Die Wiener APS LehrerInnen konnten aus den Medien und von Vorgesetzten erfahren, dass ihr Ergebnis katastrophal sei. Und zwar so katastrophal, dass gar nicht gesagt werden musste, wie katastrophal. Der Stadtschulrat hat sich dieser Meinung offenbar vollinhaltlich angeschlossen, und die LehrerInnen angewiesen, der angeblichen Katastrophe durch unablässiges Dauertesten zu Leibe zu rücken. Jeder bekannte Test – 15 an der Zahl – muss in Wien nachweislich durchgeführt werden.
Eine Strategie, der die Erfolgskrönung wohl versagt bleiben wird. Nur weil die SchülerInnen vermehrt üben, Testfragen zu beantworten, wird sich an der dem schlechten Testergebnis zugrundeliegenden Misere nichts ändern. Diese liegt nämlich eindeutig im sozialen Umfeld der SchülerInnen begründet und stellt eine unüberwindbare Schranke dar, die auch durch die optimalste Testungseinschulung nicht beseitigt werden kann.

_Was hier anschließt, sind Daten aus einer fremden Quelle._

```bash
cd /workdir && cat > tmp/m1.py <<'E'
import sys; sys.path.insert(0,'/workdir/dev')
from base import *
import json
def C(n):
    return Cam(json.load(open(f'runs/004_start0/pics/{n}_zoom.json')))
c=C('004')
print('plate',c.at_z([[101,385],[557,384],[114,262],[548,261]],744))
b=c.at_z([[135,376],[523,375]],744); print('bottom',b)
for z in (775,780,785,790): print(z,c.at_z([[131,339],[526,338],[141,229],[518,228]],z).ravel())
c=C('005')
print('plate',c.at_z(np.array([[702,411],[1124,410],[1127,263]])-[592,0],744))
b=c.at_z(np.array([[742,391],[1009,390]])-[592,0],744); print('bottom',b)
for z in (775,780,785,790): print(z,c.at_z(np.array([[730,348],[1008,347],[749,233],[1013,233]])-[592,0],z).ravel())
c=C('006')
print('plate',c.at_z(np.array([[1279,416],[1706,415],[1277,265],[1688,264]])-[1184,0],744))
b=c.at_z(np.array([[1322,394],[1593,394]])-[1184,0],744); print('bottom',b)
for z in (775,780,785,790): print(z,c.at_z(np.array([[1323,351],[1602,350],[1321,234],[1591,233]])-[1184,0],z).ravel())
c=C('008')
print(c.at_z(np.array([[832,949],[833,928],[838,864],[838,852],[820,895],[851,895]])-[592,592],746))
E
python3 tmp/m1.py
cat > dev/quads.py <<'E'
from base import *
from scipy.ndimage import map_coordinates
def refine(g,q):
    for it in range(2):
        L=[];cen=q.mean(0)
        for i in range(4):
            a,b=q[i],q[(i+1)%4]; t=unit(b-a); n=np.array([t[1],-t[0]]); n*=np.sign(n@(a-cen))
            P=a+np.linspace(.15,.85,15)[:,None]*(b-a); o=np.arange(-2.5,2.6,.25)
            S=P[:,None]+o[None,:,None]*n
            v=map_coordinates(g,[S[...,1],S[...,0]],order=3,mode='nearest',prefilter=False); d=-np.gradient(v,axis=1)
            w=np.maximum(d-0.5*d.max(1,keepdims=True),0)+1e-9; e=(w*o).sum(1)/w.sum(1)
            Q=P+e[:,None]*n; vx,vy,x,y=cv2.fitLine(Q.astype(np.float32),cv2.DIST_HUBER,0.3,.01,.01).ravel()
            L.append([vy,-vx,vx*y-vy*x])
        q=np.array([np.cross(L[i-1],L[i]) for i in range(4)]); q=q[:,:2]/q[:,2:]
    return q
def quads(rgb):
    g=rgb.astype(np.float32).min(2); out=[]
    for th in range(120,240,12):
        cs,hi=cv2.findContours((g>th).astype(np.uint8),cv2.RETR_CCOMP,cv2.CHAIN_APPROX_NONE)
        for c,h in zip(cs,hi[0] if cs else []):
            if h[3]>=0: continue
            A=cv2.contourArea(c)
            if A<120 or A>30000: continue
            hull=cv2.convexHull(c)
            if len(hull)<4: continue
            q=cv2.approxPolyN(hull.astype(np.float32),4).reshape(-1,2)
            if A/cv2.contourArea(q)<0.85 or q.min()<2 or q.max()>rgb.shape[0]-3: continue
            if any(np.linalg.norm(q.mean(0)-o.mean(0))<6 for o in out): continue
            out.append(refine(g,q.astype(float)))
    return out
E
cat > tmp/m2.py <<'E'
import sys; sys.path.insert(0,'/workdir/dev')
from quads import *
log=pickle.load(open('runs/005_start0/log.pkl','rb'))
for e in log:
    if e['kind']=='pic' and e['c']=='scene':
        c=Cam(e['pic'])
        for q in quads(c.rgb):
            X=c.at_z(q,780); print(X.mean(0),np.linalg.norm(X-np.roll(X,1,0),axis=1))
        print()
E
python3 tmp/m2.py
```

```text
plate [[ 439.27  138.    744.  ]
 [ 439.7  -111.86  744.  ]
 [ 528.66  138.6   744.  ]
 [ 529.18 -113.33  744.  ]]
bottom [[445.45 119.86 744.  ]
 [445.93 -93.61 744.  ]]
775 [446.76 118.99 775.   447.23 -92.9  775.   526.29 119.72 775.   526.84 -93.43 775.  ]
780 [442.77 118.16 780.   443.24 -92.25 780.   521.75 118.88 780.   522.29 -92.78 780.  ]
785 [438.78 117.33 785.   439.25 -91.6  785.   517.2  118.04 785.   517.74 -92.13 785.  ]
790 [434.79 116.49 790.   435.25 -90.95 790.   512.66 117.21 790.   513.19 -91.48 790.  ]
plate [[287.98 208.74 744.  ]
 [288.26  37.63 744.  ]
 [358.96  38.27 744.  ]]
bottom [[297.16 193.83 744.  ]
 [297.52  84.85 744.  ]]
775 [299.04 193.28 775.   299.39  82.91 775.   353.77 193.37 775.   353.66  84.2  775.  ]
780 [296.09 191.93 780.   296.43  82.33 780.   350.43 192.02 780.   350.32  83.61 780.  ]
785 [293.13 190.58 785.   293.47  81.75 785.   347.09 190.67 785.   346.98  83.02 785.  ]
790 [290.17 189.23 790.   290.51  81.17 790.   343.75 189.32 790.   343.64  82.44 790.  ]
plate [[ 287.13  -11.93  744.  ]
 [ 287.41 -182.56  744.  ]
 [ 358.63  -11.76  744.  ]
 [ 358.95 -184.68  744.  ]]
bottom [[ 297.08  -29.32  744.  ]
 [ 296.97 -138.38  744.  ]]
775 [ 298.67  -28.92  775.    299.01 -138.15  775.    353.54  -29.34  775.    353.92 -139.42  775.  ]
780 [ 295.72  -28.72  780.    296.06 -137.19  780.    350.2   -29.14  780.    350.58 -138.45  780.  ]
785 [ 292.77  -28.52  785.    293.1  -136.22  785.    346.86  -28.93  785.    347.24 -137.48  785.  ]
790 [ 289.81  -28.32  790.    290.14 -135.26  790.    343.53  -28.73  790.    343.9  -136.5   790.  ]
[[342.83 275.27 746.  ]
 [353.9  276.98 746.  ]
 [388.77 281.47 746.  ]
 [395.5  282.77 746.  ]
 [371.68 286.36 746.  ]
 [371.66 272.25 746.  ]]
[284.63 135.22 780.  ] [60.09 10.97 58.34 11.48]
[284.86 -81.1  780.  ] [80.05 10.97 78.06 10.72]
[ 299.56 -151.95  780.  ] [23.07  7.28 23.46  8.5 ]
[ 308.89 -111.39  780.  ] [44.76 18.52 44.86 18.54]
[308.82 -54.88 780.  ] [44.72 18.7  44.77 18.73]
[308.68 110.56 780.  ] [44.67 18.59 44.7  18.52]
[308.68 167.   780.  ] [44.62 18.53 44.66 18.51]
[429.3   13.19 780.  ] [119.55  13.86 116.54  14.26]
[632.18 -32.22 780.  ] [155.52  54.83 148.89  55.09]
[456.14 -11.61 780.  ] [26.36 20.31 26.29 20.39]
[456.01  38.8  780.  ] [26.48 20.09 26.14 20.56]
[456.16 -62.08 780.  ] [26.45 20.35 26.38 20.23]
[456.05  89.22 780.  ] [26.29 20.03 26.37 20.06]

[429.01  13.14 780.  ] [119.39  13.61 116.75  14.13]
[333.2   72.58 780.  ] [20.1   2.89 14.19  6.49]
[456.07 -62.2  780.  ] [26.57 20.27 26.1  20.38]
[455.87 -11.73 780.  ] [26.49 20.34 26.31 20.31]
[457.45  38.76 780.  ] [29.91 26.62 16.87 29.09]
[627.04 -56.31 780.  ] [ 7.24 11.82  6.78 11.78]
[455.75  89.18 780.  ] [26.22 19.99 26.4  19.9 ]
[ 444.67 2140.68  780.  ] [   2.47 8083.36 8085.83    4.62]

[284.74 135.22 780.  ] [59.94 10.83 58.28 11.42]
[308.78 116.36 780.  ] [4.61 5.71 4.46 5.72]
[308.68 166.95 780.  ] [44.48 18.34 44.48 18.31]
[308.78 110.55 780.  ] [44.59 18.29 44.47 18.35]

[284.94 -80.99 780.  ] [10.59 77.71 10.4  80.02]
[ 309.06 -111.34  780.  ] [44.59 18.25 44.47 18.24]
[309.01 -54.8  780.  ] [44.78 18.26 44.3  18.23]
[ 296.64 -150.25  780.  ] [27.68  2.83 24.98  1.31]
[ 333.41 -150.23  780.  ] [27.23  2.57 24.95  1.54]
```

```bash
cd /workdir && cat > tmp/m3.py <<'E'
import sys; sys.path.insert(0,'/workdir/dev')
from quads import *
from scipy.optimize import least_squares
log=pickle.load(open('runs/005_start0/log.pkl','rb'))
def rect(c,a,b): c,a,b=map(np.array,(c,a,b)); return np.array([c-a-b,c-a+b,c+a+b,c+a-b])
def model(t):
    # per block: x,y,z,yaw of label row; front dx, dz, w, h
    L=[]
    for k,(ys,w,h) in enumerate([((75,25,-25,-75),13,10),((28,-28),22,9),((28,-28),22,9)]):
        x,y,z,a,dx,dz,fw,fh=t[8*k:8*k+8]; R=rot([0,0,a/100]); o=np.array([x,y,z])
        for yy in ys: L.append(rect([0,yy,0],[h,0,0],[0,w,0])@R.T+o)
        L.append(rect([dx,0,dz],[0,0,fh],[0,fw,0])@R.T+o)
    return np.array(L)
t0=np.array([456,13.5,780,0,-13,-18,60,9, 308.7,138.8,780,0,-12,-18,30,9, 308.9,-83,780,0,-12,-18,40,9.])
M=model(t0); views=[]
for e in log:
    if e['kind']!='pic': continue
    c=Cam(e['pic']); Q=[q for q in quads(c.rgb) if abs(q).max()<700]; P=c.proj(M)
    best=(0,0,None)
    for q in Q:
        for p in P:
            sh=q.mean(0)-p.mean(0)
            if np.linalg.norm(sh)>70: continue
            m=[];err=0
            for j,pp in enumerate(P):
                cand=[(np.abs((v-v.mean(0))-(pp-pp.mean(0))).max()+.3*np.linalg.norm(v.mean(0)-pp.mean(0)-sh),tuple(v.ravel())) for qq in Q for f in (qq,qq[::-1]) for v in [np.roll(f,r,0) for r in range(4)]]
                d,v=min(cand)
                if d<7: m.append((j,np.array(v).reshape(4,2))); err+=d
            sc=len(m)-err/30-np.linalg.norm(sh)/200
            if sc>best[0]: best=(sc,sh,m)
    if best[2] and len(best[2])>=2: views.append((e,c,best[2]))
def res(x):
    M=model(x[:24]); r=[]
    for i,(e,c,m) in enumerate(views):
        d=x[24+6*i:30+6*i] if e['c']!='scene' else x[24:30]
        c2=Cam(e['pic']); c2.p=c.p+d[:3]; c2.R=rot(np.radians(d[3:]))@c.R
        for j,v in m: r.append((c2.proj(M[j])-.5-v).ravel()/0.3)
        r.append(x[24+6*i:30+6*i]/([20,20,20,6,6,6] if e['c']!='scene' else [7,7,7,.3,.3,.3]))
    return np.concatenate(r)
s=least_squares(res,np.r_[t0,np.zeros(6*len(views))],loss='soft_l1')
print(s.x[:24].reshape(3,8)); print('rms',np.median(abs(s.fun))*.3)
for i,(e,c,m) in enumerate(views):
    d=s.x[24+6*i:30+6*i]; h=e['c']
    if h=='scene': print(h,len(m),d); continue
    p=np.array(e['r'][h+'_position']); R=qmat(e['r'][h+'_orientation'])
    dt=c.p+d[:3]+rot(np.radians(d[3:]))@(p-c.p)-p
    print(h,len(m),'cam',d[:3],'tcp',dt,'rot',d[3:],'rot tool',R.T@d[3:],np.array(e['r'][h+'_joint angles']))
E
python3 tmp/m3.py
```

Die Zahlen zum fairen Vergleich könnten interessante Aufschlüsse über die Beschaffenheit dieser Schranke liefern und zu einer völlig neuartigen Zielvorstellung führen, welche wie folgt lauten sollte: Wie kann erreicht werden, dass die horrende Benachteiligung die ihre Ausgangsbedingungen für Kinder aus bildungsfernen Verhältnissen bedeutet, nachhaltig verringert werden? Das Ziel wäre erreicht, wenn es beim fairen Vergleich nichts mehr zu vergleichen gäbe. Ob dann aufwändige, auf den kognitiven Bereich beschränkte Testungen noch von Interesse wären, soll dahingestellt bleiben.
Unter den herrschenden Bedingungen jedoch, ist es kaum verwunderlich, dass der faire Vergleich zur Verschlusssache wird. Erstens, weil echte Chancengleicheit vielerseits schlicht unerwünscht ist, und zweites, weil das BIFIE durch eine Veröffentlichung des fairen Vergleichs an dem Ast auf dem es sitzt, sägen könnte. Sollte sich nämlich heraustellen, dass die Ergebnissse der BIST zum Großteil im Erwartungsbereich liegen, wäre einmal mehr die Frage aufgeworfen, wie sinnvoll das geplante BIST-Testungsprogramm wirklich ist? Vor allem, wenn bedacht wird, welches Ausmaß an fehlgeleiteter, unnötiger Aufregung es auslöst, und wie hoch die Kosten für die Testungen sind. Sollen jedes Jahr Millionenbeträge aufgewendet werden, um festzustellen, dass die Ergebnisse der meisten Schulen ohnehin in ihrem Erwartungsbereich liegen? Wenn dies bei den BIST 2012 nicht der Fall war, gibt es eine einfache Methode, dieses zu beweisen: Auf den Tisch mit dem fairen Vergleich!
* apflug = Aktive PflichtschullehrerInnen – Unabhängige GewerkschafterInnen,
die Wiener APS-Gruppe der
ÖLI-UG = Österreichische LehrerInnen Initiative – Unabhängige GewerkschafterInnen für mehr Demokratie.